CARW declares East-West reconstruction to be top legislative priority of 2017-18
MILWAUKEE – Stopping work on the planned I-94 East-West freeway project will make it more difficult to attract additional economic development to Milwaukee and Waukesha counties and hurt the region’s effort to grow, the leader of the area’s largest commercial real estate group said today.
Tracy Johnson, president and CEO of the Commercial Association of REALTORS® Wisconsin (CARW), said that further delays to the East-West corridor project will be a deterrent in site selection for new businesses considering a move to the area and will also damage the region’s ability to attract companies looking for expansion locations. She indicated that making necessary infrastructure improvements – particularly continuing East-West rebuilding efforts – is the organization’s No. 1 legislative priority for 2017-18.
“Having an old, deteriorating freeway section that is congested, unsafe and woefully inadequate harms our members’ ability to close deals, lease and sell space and interest new business in the area,” she said.
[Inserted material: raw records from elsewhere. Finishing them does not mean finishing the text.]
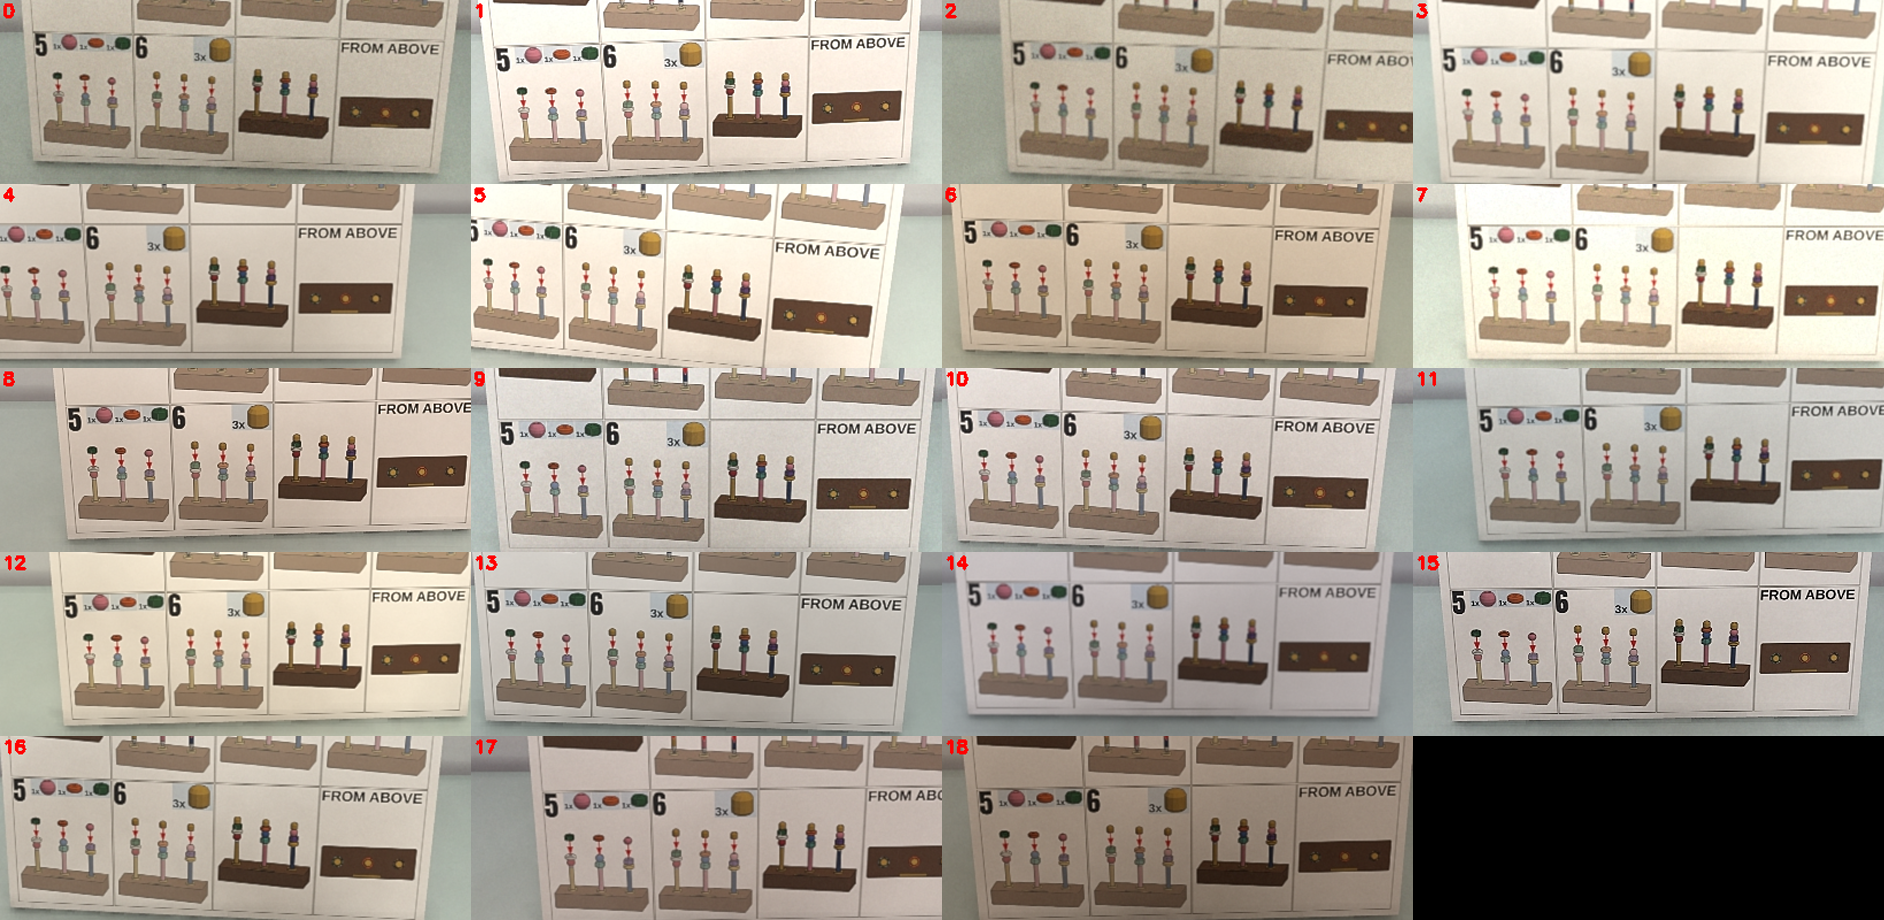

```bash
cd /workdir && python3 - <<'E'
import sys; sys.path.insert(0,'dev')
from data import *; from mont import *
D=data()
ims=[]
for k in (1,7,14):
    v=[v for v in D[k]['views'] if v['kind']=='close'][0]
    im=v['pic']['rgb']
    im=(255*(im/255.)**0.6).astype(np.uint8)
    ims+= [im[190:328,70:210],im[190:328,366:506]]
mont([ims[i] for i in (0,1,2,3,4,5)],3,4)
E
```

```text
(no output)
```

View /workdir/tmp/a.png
Jeff Hoffman, CARW’s immediate past board chairman and a principal at the commercial real estate firm of Cushman & Wakefield / Boerke, said a good transportation network is key to economic growth and job creation and consistently ranks as a Top 5 issue among business executives determining desirable locations for commercial investment.
“Southeast Wisconsin’s robust transportation system, of which the East-West corridor is a critical part, has helped the region attract such signature developments as IKEA, Uline, Amazon, the Mayfair Collection, The Corridor and The Corners of Brookfield, not to mention $3 billion worth of new development in downtown Milwaukee,” Hoffman said. “But that kind of progress will hit a speed bump if the state cannot continue to provide the needed infrastructure that businesses and residents rely on for jobs, commerce, tourism, recreation and more.”
Originally built in the early 1960s and bookended between an $800 million investment in the Marquette Interchange and a $1.7 billion investment in ongoing work in the Zoo Interchange, the I-94 East-West corridor runs for 3.5 miles between 16th and 70th streets. The stretch is a main artery for commerce in the state of Wisconsin and carries between 140,000 and 160,000 vehicles per day – 30,000 more than its 1950s-era design intended. The average crash rate is 2-3 times higher than the statewide urban freeway average and at some points, more than 4 times higher.
Planning and engineering to rebuild the outdated corridor has been ongoing since 2012, and was expected to continue with construction anticipated in 2018/19. In February 2017, however, funding for the project was unexpectedly dropped from the state’s proposed 2017-19 budget.
“While we applaud efforts by the state to eliminate waste and inefficiency, stopping the East-West project now would be a major roadblock to Wisconsin’s business, job and economic growth,” Johnson said. “It would also squander the millions of dollars already spent on engineering and design and the more than $2 billion spent to overhaul the interchanges feeding into the corridor.”
CARW members have met with members of the Wisconsin Joint Committee on Finance and other legislators to discuss the East-West corridor, Johnson said additional outreach is planned to encourage legislators to take the necessary steps to restore funding to keep the project moving forward.
“Wisconsin has made tremendous strides in creating an environment where our state is ‘open for business,’ and there have been measurable results,” Johnson said. “But you can’t be ‘open for business’ if there is a ‘road closed’ sign on one of the most critical stretches of highway in the state.
“There are 21,000 businesses, 310,000 jobs and 540,000 residents within a five-mile radius of the heart of the East-West corridor, and it is in the state’s best interest to get this project back on track,” she added. “Failure to do so would hurt Wisconsin now and have negative consequences that will reverberate throughout the entire state economy for years to come.”